Forma e colore, visione ed emozione sono le parole chiave della mostra “Pagine di seta” aperta al pubblico da oggi, sabato 2 ottobre al museo il Cartastorie della Fondazione Banco di Napoli.
Un allestimento interessante, in un museo singolare, in cui elementi materici differenti dialogano su un piano concettuale e uno visivo. Gli elementi materici sono gli abiti “scultura” di Roberto Capucci e le “carte” che documentano cinquecento anni di storia economica raccolte nell’archivio del Banco di Napoli.
La forma e il contenuto: le pagine di seta che costruiscono gli abiti e quelle di carta che compongono i documenti dell’archivio in cui tanto si può leggere della produzione serica locale. Ventuno abiti, scelti tra quelli realizzati nel periodo compreso dal 1956 al 2007 per donne dalla spiccata personalità, frutto di una ricerca stilistica, artistica, sintesi di un talento versatile.
Il dialogo concettuale si sostanzia nel rapporto tra forma e contenuto – ben reso dalle fotografie di Fabio Donato – a corredo del volume legato alla mostra, curato da Bianca Stranieri, nel quale si scopre e assaporano la Storia e le storie a partire dal legame individuato e creato tra due luoghi geografici legati da una produzione economica che ne ha caratterizzato la storia, quella gelsibachicoltura che in Campania e in Friuli Venezia Giulia alimentava le seterie.
Il testo e le immagini raccontano il patrimonio identitario di due comunità, quella meridionale e quella settentrionale, chi siamo e da dove veniamo. Sul piano visivo il dialogo è da cogliere nell’allestimento che accosta i plissé degli abiti alle pagine ondulate delle pandette conservate negli scaffali. L’occhio coglie l’ugual movimento della carta e della stoffa: onde, spigoli, superfici piane e volumi.
Molto interessanti i bozzetti esposti in cui forte è il richiamo alle avanguardie artistiche del primo Novecento in cui la sperimentazione era volta alla ricerca di canoni altri che potessero sostituire quelli tradizionali non più adeguati a esprimere e decodificare una realtà in mutamento.
Il dinamismo degli abiti di Roberto Capucci ha molto del futurismo italiano e del vorticismo inglese: la ricerca di una interpretazione innovativa, rivoluzionaria, della prospettiva spaziale, cromatica e semantica.

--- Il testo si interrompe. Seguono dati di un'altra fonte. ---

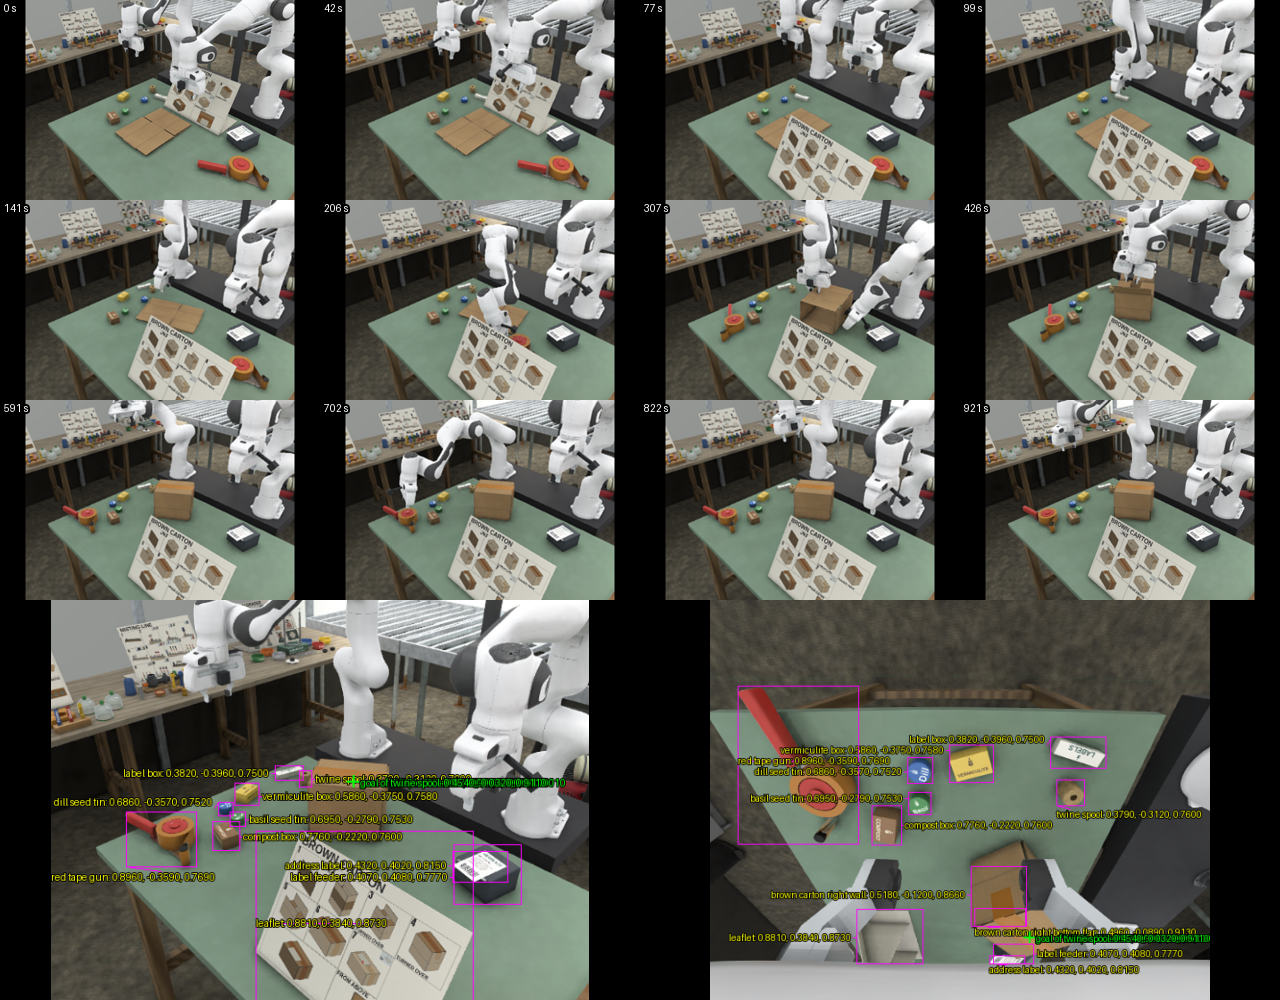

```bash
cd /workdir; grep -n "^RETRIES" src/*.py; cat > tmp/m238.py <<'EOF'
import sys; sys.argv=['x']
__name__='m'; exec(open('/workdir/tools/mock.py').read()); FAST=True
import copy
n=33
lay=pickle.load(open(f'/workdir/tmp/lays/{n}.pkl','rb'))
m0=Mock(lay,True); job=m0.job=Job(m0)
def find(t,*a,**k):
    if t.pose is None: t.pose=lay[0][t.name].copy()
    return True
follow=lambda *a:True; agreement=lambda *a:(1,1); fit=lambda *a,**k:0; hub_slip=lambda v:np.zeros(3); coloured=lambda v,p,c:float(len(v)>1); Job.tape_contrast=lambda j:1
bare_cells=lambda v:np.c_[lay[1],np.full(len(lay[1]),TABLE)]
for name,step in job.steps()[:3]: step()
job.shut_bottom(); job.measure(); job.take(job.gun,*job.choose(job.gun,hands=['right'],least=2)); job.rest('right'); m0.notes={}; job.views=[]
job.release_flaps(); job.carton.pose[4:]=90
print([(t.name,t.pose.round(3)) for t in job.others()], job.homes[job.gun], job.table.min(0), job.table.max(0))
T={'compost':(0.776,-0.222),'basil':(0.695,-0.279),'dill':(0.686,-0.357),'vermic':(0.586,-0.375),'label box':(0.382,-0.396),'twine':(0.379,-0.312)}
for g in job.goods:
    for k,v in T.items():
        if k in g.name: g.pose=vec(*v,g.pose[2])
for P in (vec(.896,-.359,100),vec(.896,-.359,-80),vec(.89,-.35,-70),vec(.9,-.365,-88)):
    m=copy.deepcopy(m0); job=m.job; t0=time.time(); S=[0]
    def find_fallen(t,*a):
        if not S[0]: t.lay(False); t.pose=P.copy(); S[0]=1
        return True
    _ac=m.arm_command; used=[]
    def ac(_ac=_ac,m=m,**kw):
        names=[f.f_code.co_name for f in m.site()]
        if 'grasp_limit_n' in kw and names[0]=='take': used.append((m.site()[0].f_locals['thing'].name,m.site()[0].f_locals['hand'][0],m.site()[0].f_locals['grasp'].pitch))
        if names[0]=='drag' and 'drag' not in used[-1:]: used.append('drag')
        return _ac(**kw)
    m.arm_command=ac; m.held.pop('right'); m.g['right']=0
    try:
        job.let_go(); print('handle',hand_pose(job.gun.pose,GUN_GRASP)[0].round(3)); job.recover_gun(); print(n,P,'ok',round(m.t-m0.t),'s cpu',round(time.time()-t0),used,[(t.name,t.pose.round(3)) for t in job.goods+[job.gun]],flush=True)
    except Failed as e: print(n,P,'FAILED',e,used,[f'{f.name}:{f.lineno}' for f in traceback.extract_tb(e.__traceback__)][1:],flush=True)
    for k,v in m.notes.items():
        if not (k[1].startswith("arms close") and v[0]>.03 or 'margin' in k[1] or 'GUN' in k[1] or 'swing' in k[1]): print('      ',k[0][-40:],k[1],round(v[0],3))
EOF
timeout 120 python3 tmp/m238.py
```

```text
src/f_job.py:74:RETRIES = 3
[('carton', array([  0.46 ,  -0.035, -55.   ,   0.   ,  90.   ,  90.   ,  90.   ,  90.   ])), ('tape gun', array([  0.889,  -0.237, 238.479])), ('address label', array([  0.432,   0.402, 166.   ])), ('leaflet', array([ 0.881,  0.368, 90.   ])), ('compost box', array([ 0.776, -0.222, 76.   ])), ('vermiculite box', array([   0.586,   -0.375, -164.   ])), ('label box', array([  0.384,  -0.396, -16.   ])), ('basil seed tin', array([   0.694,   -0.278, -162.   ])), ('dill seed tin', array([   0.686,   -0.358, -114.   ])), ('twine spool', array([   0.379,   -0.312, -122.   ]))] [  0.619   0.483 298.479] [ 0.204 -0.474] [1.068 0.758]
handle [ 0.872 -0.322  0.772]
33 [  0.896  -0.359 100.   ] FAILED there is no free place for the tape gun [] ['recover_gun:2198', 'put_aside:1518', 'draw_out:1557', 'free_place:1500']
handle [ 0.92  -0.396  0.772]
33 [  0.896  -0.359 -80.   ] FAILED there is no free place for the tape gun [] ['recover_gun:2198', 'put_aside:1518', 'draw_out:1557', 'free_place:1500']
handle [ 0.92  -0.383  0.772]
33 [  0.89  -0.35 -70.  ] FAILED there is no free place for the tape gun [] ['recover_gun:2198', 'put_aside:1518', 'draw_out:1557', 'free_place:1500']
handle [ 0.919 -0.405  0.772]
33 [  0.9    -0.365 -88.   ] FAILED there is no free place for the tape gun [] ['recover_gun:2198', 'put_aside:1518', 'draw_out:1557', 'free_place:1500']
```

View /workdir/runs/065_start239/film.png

In mostra cinquant’anni di studio e passione di un signore ultranovantenne con lo sguardo fresco e l’occhio acceso di curiosità che visitando la mostra ha commentato: ”mi piace, è misteriosa!” Il percorso si conclude con un fuoco di artificio nei toni dell’oro: un omaggio al barocco napoletano con l’ “Angelo d’oro” del 1987 – scelto per la locandina – in cui molti ritrovano le sculture alate di Castel Sant’Angelo e di Santa Maria Maggiore e un trionfo di “controtaglio” in cui la stoffa sfida la sua natura fisica per acquisire tridimensionalità proiettandosi nello spazio, esempio lampante della ricerca della rottura dei canoni.
La peculiarità dello spazio museale ben si presta all’allestimento regalando la giusta atmosfera per vivere suggestioni. Il suo esser privo di luce naturale e distinto da una illuminazione che predilige il buio accompagnato da un apparato fonico costituente – che nella esposizione permanente è ricco di voci narranti e nella mostra temporanea dedicata agli abiti di Capucci limitato alla musica – risulta ideale per un allestimento in cui la vividezza dell’elemento cromatico, il colore è struttura portante degli abiti scultura, debba risaltare senza distrazioni.
Il progetto culturale è ideato da Rossella Paliotto – presidente della Fondazione Banco di Napoli – e da Enrico Minio Capucci, direttore della Fondazione. La mostra si terrà fino al 26 novembre.